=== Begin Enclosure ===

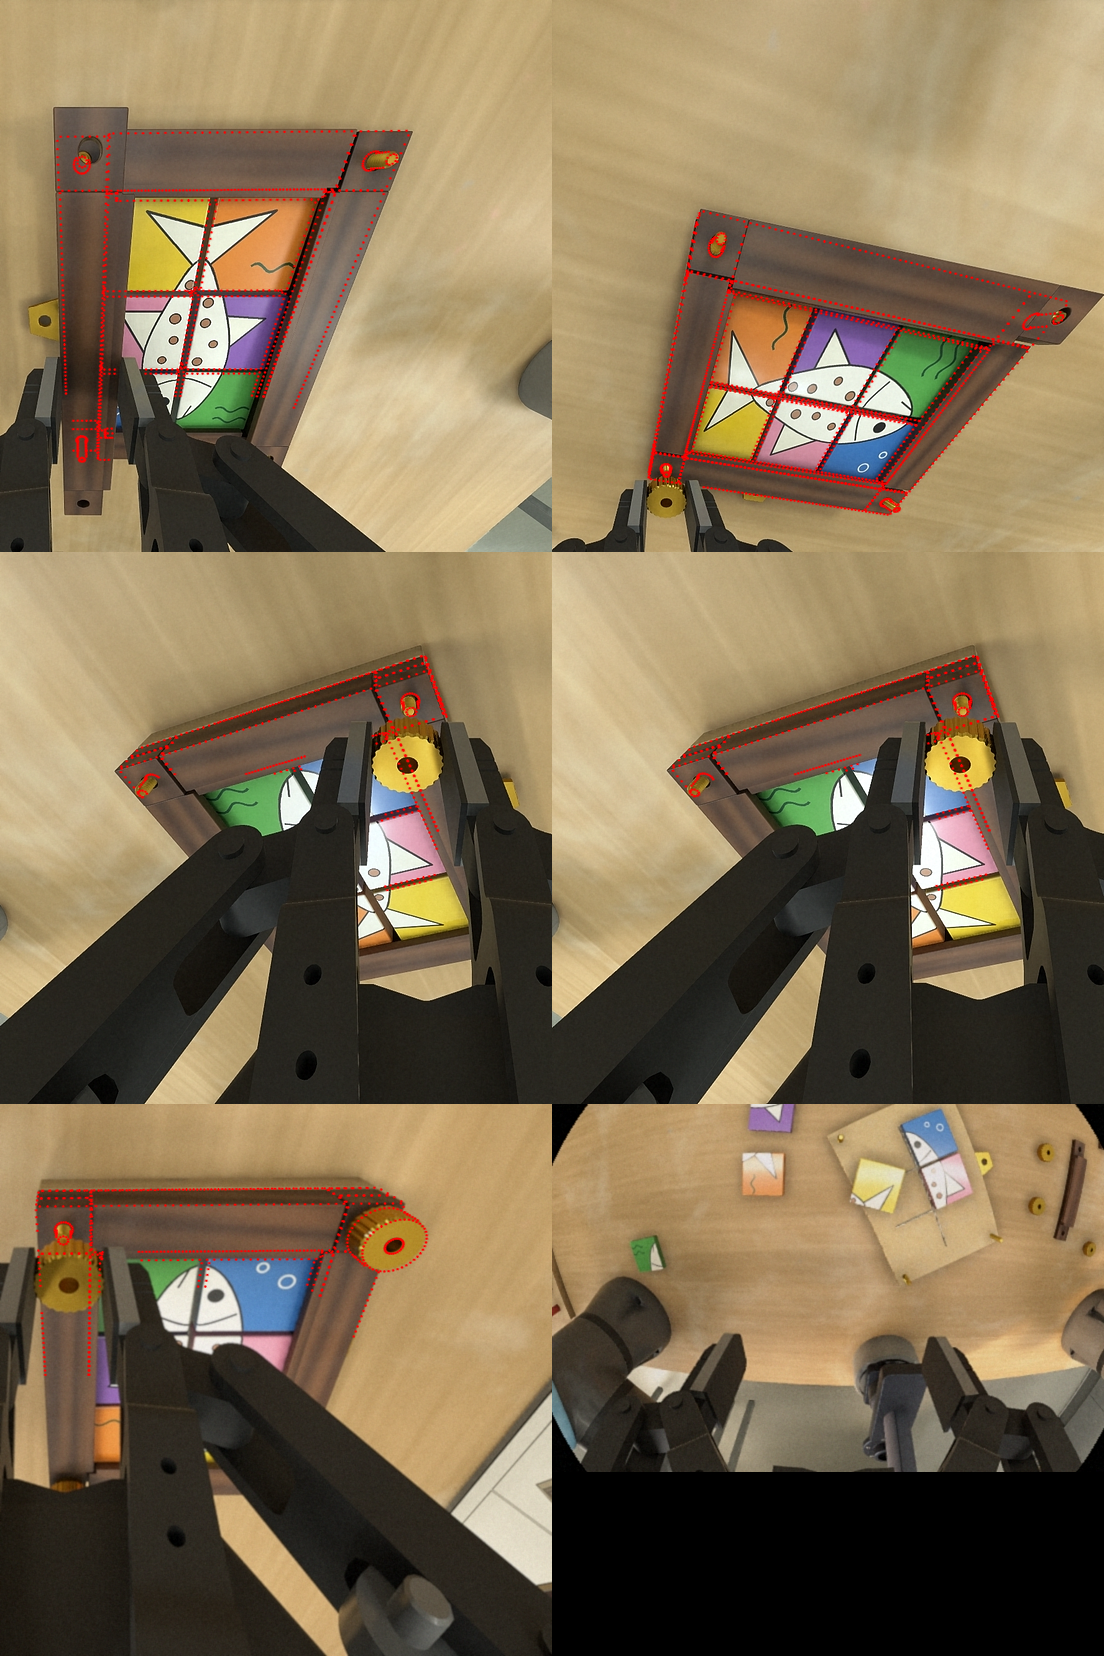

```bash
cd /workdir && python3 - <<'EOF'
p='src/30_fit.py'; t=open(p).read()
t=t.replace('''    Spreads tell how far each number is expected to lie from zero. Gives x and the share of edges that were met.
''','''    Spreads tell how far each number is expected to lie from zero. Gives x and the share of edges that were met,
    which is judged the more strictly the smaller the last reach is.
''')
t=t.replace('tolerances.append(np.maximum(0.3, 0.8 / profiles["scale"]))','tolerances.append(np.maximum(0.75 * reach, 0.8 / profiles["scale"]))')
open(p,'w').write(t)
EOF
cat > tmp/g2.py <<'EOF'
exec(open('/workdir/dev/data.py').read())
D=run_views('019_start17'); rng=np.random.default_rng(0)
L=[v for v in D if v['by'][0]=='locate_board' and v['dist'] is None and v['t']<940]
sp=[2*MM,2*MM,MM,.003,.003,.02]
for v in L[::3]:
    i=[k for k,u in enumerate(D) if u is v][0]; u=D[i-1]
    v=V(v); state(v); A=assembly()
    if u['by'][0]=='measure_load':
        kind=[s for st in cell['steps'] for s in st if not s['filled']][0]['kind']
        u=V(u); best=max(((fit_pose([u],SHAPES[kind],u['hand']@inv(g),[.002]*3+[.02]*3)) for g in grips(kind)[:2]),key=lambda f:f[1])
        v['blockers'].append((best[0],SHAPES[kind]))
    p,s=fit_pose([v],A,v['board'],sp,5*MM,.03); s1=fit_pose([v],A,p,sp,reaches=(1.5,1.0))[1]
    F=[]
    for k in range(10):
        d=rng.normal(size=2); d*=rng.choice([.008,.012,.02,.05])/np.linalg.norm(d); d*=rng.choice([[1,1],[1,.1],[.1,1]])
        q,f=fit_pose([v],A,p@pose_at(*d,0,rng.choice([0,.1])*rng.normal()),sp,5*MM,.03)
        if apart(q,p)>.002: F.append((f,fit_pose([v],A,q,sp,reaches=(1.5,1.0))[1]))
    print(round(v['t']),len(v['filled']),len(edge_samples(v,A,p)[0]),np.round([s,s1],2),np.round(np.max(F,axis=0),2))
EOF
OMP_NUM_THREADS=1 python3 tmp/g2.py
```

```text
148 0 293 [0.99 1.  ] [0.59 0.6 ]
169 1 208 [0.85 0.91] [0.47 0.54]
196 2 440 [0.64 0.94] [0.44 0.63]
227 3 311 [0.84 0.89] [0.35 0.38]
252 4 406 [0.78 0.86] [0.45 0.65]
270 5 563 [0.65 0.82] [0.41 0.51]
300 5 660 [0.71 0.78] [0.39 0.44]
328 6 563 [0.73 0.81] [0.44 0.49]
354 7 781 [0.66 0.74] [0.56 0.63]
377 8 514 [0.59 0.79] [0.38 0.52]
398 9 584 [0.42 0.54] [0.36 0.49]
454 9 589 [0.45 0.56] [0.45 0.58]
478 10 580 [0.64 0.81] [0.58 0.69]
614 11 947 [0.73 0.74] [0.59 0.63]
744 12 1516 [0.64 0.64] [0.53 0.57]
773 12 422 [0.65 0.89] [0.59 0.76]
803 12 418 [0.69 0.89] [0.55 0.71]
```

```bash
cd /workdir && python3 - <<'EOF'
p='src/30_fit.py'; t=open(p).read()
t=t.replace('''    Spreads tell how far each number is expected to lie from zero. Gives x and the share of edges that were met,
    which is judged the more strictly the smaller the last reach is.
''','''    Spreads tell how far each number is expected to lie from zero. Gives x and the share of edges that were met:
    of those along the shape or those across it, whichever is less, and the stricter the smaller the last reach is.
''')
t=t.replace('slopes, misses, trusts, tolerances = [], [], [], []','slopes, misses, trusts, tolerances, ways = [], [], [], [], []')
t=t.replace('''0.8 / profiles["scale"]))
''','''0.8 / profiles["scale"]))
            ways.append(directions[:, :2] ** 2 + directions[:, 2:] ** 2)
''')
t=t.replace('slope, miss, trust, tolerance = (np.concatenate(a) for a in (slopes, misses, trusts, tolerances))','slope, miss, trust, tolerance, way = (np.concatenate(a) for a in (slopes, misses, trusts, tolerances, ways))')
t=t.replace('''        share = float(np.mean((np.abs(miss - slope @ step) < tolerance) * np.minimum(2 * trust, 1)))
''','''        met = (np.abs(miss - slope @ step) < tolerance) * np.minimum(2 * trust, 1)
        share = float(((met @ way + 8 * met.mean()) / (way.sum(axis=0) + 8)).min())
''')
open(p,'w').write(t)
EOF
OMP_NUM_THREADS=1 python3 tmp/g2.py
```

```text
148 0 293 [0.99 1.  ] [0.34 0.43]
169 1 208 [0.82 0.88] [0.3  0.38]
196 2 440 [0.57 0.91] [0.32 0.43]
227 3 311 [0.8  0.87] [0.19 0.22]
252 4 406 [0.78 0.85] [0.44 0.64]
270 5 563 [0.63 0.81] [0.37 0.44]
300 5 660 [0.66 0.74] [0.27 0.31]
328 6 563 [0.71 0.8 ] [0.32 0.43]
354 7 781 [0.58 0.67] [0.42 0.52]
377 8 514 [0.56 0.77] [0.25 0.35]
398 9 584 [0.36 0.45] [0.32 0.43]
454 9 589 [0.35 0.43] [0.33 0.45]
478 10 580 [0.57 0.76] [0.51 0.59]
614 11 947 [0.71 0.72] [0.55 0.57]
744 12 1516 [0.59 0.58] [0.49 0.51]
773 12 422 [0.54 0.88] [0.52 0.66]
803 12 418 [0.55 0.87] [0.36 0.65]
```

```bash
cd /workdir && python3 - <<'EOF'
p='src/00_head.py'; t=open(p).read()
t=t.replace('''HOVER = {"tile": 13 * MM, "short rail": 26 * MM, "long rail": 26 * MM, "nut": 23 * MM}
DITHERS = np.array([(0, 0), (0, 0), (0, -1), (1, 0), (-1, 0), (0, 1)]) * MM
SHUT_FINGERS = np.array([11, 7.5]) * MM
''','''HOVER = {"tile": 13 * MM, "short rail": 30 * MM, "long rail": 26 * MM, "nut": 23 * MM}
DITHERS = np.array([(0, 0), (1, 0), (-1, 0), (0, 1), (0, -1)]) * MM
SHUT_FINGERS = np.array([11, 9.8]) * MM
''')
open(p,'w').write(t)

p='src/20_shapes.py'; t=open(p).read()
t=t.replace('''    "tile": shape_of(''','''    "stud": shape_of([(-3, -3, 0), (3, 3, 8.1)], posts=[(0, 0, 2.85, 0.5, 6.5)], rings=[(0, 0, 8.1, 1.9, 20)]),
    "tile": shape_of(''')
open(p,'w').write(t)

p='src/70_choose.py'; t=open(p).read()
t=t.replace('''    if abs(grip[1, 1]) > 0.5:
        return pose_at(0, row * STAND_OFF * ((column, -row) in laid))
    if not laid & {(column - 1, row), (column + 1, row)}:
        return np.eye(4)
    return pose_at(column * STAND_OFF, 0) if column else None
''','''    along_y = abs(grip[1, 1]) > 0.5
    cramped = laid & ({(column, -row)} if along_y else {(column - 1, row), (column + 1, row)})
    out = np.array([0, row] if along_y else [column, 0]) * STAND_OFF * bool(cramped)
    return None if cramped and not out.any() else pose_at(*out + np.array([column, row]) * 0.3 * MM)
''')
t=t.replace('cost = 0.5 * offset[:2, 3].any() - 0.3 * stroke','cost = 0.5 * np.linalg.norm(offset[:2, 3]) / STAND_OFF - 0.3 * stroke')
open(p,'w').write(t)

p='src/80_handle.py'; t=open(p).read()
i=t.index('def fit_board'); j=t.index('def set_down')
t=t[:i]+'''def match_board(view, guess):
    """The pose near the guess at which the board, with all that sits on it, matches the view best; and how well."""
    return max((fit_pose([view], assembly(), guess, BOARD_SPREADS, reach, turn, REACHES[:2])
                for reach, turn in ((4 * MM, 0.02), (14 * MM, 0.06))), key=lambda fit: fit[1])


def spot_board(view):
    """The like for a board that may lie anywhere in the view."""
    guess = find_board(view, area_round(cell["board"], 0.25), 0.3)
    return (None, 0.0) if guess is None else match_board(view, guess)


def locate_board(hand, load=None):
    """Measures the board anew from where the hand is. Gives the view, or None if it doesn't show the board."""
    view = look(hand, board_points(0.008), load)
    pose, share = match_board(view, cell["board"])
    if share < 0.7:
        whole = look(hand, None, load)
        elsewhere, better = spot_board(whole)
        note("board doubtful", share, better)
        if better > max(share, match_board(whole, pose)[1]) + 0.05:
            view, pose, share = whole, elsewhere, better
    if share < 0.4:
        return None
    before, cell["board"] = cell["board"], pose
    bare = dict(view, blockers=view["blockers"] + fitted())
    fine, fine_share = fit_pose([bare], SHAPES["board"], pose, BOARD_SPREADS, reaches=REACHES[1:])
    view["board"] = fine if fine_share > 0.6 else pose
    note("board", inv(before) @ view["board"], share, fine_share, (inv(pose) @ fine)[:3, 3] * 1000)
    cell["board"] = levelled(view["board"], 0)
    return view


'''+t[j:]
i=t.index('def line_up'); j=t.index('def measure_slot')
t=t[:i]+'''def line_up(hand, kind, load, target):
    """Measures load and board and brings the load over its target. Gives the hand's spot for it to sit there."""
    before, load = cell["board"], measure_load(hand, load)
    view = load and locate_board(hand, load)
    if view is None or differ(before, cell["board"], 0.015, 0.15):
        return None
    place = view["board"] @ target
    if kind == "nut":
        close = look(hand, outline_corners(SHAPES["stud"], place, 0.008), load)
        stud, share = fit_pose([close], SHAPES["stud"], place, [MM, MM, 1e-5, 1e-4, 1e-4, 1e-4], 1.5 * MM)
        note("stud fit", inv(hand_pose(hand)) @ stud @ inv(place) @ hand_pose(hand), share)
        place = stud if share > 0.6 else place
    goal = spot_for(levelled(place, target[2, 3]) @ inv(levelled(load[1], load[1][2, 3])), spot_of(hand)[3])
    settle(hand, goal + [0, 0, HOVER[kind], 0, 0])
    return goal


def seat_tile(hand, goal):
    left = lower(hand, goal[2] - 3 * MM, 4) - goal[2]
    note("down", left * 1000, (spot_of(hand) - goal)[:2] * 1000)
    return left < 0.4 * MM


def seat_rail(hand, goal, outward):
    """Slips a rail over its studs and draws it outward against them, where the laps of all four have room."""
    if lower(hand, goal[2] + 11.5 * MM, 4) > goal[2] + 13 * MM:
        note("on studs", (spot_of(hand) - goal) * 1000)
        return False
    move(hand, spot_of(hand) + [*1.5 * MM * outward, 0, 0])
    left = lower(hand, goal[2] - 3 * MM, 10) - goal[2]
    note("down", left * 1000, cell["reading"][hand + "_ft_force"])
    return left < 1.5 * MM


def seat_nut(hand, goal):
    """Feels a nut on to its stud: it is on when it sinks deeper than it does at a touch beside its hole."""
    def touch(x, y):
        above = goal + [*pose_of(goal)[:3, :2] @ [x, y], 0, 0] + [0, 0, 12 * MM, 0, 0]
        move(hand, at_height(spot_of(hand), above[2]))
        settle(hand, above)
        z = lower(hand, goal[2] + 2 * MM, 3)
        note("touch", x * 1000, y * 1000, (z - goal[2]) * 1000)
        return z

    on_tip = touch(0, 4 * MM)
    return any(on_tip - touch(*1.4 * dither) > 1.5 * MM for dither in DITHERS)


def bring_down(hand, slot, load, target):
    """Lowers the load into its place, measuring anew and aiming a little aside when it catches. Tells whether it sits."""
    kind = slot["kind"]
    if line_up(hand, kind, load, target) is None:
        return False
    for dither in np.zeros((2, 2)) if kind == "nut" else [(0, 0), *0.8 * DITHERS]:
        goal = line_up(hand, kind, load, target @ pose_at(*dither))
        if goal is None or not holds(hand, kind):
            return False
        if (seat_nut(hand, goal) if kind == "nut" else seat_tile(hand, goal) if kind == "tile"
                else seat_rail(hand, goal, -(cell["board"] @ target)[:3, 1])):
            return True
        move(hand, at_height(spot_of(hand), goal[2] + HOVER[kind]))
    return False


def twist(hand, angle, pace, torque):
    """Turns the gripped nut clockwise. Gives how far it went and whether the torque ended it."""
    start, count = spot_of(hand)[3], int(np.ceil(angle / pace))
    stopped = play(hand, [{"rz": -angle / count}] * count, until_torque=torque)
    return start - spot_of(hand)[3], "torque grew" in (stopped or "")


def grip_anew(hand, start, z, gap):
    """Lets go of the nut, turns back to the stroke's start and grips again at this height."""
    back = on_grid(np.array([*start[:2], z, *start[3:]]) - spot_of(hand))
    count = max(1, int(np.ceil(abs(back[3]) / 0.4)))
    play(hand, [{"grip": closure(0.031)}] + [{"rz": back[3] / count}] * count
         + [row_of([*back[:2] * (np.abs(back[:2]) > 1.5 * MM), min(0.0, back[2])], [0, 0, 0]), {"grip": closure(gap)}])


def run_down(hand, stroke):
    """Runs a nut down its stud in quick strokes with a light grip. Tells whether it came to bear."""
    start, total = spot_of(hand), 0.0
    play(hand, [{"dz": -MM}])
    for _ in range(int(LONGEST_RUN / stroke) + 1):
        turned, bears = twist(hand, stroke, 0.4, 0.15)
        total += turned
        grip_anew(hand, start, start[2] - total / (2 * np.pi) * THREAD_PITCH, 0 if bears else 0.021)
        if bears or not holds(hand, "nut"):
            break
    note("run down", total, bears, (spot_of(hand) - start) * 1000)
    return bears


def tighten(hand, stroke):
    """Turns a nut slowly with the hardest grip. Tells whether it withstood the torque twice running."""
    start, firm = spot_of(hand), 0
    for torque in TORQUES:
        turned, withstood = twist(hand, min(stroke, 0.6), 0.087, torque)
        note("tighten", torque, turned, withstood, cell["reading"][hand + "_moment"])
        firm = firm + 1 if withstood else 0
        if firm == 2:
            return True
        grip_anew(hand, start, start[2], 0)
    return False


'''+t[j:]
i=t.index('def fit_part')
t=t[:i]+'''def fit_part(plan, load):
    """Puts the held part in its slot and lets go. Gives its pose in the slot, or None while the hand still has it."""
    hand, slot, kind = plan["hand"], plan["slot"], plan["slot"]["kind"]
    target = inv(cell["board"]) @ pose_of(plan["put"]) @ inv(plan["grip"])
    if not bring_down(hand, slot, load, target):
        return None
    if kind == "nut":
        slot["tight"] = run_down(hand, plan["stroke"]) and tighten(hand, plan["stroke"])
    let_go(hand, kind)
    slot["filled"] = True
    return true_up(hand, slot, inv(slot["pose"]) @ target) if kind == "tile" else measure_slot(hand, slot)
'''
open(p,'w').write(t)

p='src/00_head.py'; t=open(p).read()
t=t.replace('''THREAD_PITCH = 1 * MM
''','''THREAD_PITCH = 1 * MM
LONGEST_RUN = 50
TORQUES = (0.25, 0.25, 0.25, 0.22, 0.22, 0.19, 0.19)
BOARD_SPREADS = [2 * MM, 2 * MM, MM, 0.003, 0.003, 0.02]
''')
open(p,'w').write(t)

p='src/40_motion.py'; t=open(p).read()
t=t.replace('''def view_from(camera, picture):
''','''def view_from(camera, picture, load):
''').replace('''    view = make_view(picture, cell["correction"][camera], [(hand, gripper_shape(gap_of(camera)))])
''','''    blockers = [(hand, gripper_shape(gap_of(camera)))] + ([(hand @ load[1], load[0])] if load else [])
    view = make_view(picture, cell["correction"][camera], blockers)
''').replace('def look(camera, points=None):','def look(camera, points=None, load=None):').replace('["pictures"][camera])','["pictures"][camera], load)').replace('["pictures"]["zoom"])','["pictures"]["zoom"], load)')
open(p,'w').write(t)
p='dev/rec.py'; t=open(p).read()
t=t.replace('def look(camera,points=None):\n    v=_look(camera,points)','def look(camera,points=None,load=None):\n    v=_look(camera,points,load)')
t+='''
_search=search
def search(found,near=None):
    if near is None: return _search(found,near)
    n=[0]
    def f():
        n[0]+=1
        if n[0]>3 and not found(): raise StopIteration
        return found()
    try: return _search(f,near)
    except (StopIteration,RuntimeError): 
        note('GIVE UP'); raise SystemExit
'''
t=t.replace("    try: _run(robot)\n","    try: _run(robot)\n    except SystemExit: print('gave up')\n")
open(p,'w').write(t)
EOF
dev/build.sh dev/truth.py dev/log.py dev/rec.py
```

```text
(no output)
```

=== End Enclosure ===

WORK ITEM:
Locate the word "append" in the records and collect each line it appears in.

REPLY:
t=t.replace('tolerances.append(np.maximum(0.3, 0.8 / profiles["scale"]))','tolerances.append(np.maximum(0.75 * reach, 0.8 / profiles["scale"]))')
        v['blockers'].append((best[0],SHAPES[kind]))
        if apart(q,p)>.002: F.append((f,fit_pose([v],A,q,sp,reaches=(1.5,1.0))[1]))
            ways.append(directions[:, :2] ** 2 + directions[:, 2:] ** 2)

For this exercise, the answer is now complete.